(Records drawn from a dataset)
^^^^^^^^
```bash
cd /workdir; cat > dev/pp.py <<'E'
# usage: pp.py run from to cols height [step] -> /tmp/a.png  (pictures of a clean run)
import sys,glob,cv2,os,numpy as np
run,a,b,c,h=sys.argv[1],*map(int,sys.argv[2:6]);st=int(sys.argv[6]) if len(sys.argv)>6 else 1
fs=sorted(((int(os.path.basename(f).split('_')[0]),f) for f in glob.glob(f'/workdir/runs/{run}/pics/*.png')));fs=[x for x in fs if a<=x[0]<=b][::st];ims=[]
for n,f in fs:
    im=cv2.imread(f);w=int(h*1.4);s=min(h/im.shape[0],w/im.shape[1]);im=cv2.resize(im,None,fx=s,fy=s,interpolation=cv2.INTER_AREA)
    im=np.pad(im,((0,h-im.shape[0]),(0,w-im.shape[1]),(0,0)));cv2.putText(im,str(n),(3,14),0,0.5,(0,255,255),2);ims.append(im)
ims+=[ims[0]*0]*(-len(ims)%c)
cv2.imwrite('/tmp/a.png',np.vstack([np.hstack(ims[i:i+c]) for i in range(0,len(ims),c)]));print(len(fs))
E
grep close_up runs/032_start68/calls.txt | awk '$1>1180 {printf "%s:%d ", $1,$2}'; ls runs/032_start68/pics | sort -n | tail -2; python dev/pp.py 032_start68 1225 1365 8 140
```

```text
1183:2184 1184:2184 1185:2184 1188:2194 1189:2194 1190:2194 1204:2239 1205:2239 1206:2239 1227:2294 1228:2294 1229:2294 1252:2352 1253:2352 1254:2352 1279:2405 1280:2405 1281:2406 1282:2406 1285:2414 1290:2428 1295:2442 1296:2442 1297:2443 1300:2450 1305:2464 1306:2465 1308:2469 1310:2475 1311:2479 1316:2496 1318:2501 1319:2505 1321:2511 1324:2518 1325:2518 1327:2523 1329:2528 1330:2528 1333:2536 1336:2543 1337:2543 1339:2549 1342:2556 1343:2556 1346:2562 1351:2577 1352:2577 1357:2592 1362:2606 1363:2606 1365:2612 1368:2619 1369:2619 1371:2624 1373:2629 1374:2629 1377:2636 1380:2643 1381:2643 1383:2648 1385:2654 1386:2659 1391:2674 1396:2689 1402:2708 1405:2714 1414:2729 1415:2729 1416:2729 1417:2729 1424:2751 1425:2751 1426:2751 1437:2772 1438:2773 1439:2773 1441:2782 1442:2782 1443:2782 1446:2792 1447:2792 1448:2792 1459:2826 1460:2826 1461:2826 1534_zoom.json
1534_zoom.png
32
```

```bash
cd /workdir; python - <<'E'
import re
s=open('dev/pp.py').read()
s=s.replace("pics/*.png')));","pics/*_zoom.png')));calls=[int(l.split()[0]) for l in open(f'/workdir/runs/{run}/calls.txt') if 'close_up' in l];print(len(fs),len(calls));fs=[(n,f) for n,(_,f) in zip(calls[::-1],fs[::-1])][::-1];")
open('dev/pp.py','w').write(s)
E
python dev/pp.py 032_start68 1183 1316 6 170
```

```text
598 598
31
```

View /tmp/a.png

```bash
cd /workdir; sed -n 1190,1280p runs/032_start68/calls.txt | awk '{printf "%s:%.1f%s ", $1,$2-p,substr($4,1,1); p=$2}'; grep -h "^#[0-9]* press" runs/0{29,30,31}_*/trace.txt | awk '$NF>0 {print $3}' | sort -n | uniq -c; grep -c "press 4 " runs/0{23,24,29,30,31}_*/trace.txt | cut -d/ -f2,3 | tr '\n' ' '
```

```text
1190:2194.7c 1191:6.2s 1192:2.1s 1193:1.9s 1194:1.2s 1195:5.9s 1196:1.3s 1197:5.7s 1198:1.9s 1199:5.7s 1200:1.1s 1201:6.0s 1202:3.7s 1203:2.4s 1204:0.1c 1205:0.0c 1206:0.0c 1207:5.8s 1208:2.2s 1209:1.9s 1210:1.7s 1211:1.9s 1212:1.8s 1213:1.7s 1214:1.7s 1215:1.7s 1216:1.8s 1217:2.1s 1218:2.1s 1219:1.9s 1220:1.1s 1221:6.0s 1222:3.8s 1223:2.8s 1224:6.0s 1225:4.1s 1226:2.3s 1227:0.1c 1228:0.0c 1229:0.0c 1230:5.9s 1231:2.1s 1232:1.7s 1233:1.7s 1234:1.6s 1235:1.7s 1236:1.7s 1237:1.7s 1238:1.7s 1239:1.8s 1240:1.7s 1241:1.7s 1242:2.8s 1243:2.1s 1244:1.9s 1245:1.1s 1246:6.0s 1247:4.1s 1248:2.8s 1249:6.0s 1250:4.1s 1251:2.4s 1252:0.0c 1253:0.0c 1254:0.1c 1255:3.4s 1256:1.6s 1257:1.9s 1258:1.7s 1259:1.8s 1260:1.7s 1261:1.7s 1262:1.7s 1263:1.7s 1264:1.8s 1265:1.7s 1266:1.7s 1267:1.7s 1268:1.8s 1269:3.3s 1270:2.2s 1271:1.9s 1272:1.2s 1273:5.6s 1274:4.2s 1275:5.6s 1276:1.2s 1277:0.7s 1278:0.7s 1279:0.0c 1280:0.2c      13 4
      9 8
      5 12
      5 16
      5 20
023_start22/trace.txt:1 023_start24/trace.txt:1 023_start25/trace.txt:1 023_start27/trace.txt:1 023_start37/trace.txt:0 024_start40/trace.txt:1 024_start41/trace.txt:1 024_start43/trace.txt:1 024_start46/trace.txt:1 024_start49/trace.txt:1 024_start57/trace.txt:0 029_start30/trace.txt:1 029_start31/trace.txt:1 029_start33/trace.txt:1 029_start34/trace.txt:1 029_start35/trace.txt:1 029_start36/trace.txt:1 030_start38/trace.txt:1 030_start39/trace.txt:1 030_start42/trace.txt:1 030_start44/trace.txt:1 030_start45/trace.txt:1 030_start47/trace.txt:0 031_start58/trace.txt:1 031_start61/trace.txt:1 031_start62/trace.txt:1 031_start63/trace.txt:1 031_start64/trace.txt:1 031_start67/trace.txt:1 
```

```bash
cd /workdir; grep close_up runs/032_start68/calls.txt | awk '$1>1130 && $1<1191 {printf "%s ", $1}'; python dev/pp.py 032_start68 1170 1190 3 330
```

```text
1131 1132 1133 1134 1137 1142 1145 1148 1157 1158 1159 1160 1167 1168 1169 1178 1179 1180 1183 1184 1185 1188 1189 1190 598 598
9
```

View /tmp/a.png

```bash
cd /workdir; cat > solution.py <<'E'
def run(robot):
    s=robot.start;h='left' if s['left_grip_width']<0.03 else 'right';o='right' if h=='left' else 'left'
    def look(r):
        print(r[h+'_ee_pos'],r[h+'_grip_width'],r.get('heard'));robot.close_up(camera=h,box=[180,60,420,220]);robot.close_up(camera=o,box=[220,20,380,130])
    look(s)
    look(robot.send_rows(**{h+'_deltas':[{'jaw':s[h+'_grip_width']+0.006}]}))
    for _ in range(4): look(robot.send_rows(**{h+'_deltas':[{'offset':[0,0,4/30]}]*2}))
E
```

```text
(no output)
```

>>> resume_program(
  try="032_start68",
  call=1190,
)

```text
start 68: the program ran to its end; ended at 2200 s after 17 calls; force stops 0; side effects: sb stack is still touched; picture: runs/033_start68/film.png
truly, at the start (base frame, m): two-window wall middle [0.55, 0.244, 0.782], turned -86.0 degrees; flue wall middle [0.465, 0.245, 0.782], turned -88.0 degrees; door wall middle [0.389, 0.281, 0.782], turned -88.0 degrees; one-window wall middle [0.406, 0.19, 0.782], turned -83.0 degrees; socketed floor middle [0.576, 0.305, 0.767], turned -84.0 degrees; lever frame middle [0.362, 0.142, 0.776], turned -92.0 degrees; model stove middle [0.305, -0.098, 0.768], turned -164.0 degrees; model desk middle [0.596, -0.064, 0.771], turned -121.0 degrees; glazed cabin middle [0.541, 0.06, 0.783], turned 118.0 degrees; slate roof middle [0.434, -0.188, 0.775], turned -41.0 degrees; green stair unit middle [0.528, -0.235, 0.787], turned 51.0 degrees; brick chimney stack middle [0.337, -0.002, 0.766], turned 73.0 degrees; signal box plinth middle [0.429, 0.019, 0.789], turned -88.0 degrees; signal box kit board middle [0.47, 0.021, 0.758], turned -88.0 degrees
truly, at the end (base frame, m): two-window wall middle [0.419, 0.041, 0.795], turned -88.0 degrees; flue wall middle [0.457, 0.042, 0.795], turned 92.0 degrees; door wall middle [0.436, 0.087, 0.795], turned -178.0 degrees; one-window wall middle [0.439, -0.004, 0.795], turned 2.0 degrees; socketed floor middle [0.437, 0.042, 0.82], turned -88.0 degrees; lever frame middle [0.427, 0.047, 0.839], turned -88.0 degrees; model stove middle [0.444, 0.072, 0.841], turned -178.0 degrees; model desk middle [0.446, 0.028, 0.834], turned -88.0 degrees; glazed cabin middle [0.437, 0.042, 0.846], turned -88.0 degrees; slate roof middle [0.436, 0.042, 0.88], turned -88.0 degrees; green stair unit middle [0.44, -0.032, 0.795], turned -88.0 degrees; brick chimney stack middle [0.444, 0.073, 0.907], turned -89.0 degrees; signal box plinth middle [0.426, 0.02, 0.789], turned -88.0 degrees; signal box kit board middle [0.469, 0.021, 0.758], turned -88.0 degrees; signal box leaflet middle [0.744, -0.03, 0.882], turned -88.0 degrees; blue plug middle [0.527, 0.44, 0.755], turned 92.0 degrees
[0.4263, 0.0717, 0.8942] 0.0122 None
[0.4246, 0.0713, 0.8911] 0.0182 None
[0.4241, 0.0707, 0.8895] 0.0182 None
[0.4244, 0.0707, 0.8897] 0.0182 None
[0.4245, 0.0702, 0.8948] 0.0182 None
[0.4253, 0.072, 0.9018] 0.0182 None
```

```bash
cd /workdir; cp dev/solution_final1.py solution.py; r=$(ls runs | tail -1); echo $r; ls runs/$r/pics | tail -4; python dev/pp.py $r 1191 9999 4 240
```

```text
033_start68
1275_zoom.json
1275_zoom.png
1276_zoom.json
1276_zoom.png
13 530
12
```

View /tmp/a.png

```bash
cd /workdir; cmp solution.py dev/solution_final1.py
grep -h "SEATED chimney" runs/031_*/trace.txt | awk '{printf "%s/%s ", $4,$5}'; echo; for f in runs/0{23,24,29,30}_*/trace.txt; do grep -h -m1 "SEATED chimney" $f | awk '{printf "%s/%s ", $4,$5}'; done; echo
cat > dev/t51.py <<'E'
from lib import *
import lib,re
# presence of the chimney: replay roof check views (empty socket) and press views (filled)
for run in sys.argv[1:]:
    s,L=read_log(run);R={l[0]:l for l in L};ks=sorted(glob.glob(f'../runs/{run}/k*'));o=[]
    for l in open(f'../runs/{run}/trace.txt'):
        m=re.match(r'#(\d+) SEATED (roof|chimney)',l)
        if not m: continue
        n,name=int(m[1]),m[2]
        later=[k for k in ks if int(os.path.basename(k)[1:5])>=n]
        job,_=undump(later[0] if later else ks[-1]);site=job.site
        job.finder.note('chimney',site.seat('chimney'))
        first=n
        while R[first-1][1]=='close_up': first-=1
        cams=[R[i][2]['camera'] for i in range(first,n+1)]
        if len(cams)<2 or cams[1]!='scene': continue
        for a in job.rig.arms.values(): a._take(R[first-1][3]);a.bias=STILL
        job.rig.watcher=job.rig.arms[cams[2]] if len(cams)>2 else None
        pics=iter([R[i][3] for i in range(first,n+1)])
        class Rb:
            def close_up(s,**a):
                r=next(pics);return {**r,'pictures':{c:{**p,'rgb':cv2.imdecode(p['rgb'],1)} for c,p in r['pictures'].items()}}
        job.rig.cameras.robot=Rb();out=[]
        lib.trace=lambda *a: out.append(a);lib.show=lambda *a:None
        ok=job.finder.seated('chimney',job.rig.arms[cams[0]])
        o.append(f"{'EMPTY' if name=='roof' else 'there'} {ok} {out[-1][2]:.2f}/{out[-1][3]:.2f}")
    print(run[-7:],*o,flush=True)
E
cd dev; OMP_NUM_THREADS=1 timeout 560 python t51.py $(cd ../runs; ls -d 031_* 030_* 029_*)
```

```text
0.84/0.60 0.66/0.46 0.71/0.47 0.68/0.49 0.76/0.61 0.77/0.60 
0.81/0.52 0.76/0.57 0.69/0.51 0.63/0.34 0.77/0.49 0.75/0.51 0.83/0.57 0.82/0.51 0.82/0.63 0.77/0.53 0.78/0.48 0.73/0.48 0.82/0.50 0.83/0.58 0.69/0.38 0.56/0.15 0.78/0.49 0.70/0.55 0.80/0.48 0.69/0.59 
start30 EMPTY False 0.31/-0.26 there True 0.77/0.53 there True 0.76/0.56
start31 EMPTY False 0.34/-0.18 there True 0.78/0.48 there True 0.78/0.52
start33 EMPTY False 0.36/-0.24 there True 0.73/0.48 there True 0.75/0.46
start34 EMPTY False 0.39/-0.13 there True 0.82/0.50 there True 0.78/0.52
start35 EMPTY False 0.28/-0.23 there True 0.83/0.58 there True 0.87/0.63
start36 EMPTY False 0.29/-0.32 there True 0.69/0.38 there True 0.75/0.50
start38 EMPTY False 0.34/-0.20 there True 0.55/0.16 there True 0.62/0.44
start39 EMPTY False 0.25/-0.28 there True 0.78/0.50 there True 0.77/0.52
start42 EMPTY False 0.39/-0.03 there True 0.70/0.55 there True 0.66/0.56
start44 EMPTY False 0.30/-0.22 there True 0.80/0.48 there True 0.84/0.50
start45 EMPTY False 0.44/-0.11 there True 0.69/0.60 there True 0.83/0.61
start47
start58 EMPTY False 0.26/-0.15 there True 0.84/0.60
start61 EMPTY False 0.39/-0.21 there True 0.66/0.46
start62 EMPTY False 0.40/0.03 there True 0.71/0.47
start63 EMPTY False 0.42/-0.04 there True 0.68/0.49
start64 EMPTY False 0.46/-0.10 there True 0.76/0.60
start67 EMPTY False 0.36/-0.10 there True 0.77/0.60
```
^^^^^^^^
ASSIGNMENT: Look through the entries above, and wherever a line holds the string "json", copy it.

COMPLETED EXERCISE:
1183:2184 1184:2184 1185:2184 1188:2194 1189:2194 1190:2194 1204:2239 1205:2239 1206:2239 1227:2294 1228:2294 1229:2294 1252:2352 1253:2352 1254:2352 1279:2405 1280:2405 1281:2406 1282:2406 1285:2414 1290:2428 1295:2442 1296:2442 1297:2443 1300:2450 1305:2464 1306:2465 1308:2469 1310:2475 1311:2479 1316:2496 1318:2501 1319:2505 1321:2511 1324:2518 1325:2518 1327:2523 1329:2528 1330:2528 1333:2536 1336:2543 1337:2543 1339:2549 1342:2556 1343:2556 1346:2562 1351:2577 1352:2577 1357:2592 1362:2606 1363:2606 1365:2612 1368:2619 1369:2619 1371:2624 1373:2629 1374:2629 1377:2636 1380:2643 1381:2643 1383:2648 1385:2654 1386:2659 1391:2674 1396:2689 1402:2708 1405:2714 1414:2729 1415:2729 1416:2729 1417:2729 1424:2751 1425:2751 1426:2751 1437:2772 1438:2773 1439:2773 1441:2782 1442:2782 1443:2782 1446:2792 1447:2792 1448:2792 1459:2826 1460:2826 1461:2826 1534_zoom.json
1275_zoom.json
1276_zoom.json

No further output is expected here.